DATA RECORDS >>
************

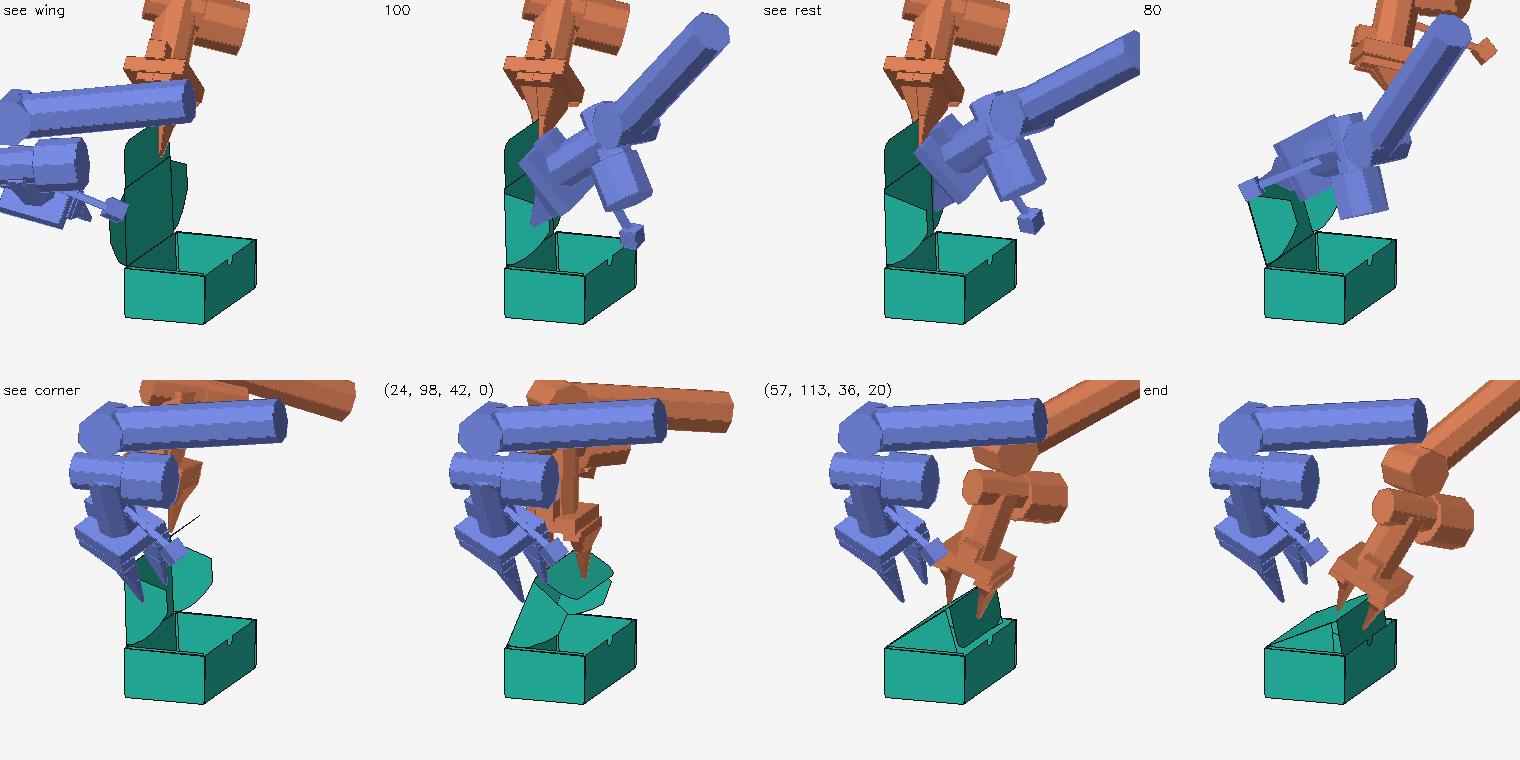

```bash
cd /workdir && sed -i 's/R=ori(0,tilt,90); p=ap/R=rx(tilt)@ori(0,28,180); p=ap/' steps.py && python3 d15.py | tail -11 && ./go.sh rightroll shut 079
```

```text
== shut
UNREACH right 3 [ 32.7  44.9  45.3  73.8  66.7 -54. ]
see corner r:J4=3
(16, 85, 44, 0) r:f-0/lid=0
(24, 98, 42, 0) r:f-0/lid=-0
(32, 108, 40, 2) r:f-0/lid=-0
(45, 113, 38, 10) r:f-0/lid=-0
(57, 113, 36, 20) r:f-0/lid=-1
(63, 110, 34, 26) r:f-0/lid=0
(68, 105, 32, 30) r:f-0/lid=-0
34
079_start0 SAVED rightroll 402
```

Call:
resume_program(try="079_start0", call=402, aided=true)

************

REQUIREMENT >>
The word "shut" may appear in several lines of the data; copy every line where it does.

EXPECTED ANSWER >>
cd /workdir && sed -i 's/R=ori(0,tilt,90); p=ap/R=rx(tilt)@ori(0,28,180); p=ap/' steps.py && python3 d15.py | tail -11 && ./go.sh rightroll shut 079
== shut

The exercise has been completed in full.